И он велел приготовить вместо навоза такое же количество мускуса и удобрить им сад. Потом он пропировал в этом саду день и ночь, а утром снова пил там. Закончив пировать, он позволил слугам собрать все, что осталось на месте пирушки. Садовники и слуги бросились собирать мускус, снимая его с корней цветов, которые они для этого выдергивали вместе с землей. От этого сад превратился в ровное пустое место. А на этот мускус было истрачено много денег.

(1, 172, 312) Мне рассказал кади Абу-ль-Хасан Мухаммад, сын кади Абд аль-Вахида аль-Хашими, о том, как один из военачальников задолжал большую сумму денег старшине купцов и медлил с уплатой долга. Вот что говорил об этом сам купец:

— Я решил обратиться к халифу аль-Мутадиду, потому что всякий раз, как я обращался к военачальнику, двери его дома оказывались запертыми, а его слуги оскорбляли меня. Я пробовал с ним договориться по-хорошему и прибегал к посредничеству, но из этого тоже ничего не выходило. Я даже обращался к Убайдаллаху ибн Сулайману, но и он не сумел мне помочь. Тогда один из моих друзей сказал: “Я верну тебе твои деньги, и тебе не придется обращаться к халифу. Идем со мной сейчас же!”

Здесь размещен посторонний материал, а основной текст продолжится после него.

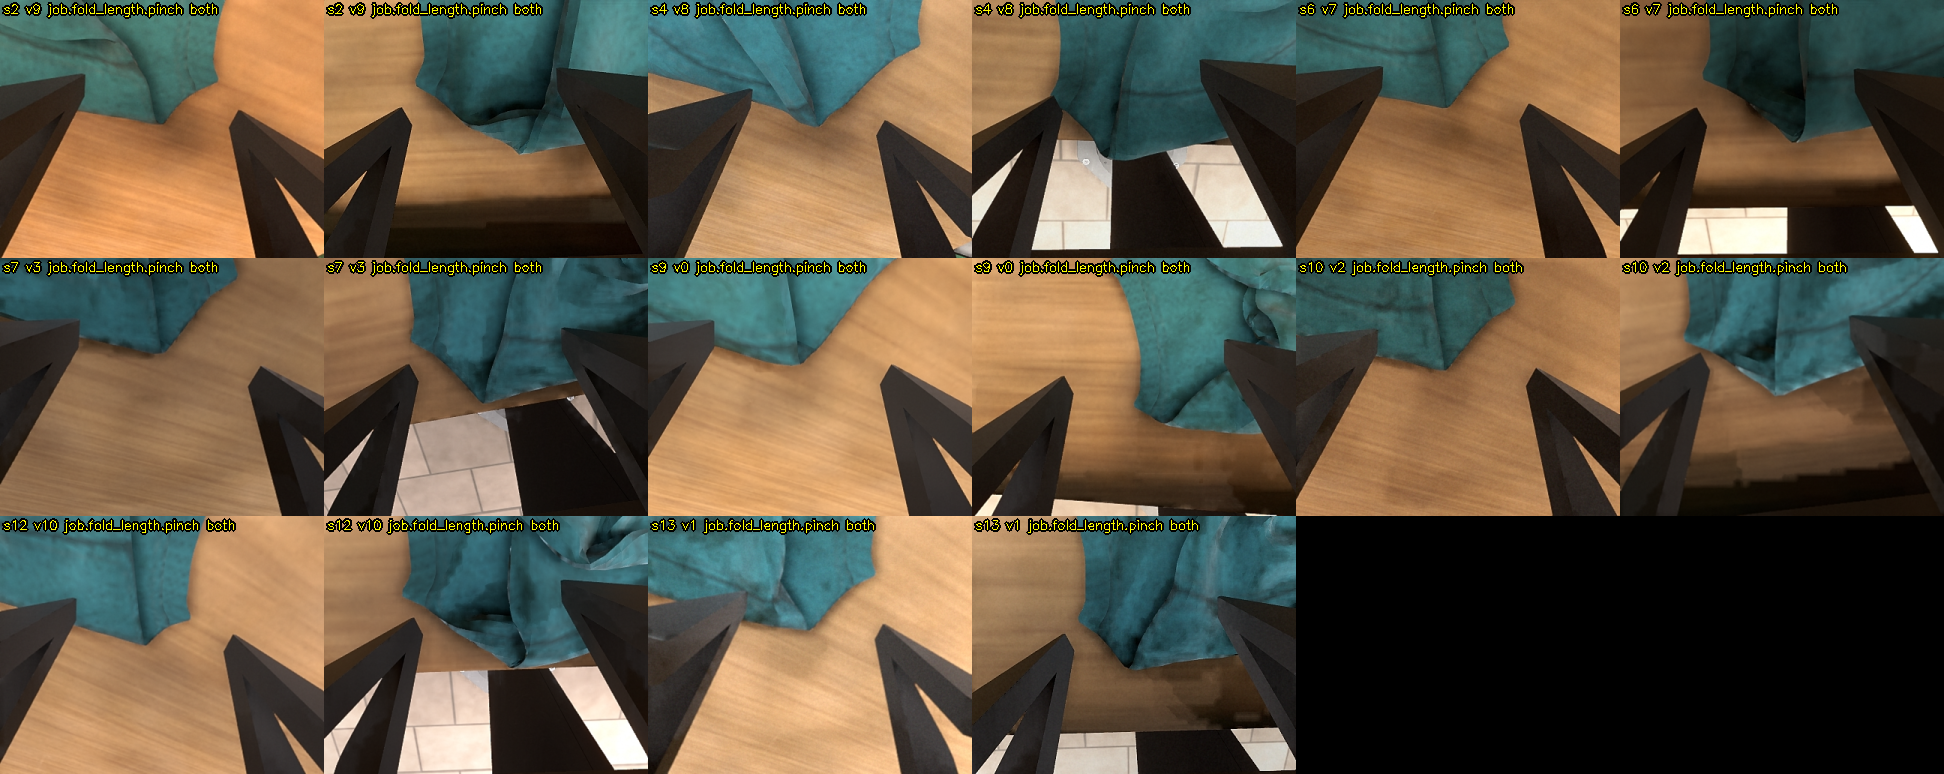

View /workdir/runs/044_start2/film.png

Я отправился с ним, и он привел меня на рынок ас-Суласа к старику-портному, который обычно сидел за шитьем или читал Коран в мечети. Друг рассказал ему мою историю и попросил пойти к военачальнику и [35] уладить это дело. Мы все вместе отправились к военачальнику, который жил неподалеку от портного. По дороге я немного отстал и сказал моему другу: “Ты затеял весьма неприятное дело и втягиваешь в него помимо нас с тобой еще и этого старика. Его просто поколотят, когда он подойдет к дверям моего должника, а вместе с ним и нас с тобой. Вот ведь такой-то и такой-то и даже сам вазир пытались увещевать этого военачальника, но он ни на кого не обращал внимания. Почему бы ему забеспокоиться из-за какого-то портного?”

На это мой друг, смеясь, ответил: “Ничего, ничего, иди и ни о чем не тревожься!”

Когда мы подошли к дому военачальника, слуги при виде портного стали всячески проявлять к нему почтение и кинулись целовать ему руку, но он им этого не позволил. Тогда они сказали: “Что привело тебя сюда, о шейх? Хозяин уехал, но если мы можем сделать что-нибудь для тебя, скажи, и мы немедленно все выполним, а если нет, то зайди и подожди его возвращения”. Такой прием меня приободрил, мы вошли в дом и сели. Вскоре появился и сам хозяин и, увидев портного, приветствовал его с большим уважением и сказал: “Я готов выслушать твои распоряжения, прежде чем сменю одежду”.

Портной заговорил с ним о моем деле. Тогда военачальник сказал: “Клянусь Аллахом, у меня в доме не более пяти тысяч дирхемов. Возьмите эту сумму, а также серебряное и золотое конское снаряжение в качестве залога за остальную часть долга, которую я выплачу в течение месяца”.

Я охотно согласился, и он принес деньги и конское снаряжение, ценность которого соответствовала остатку долга. Я принял все это, а портного и моего друга сделал свидетелями нашего договора, согласно которому залог за остаток долга должен был находиться у меня на протяжении месяца, а по истечении этого срока я волен был продать его и возместить весь долг полностью.

Портной и мой друг засвидетельствовали сделку, а когда мы возвратились в дом портного, я положил перед ним деньги и сказал: “О шейх, твоими руками Аллах вернул мне мое имущество, и я буду очень рад, если ты примешь от меня четверть, треть или половину денег”. — “Ты слишком торопишься отплатить злом за [36] добро, — ответил он. — Забирай свои деньги, и да благословит тебя Аллах!”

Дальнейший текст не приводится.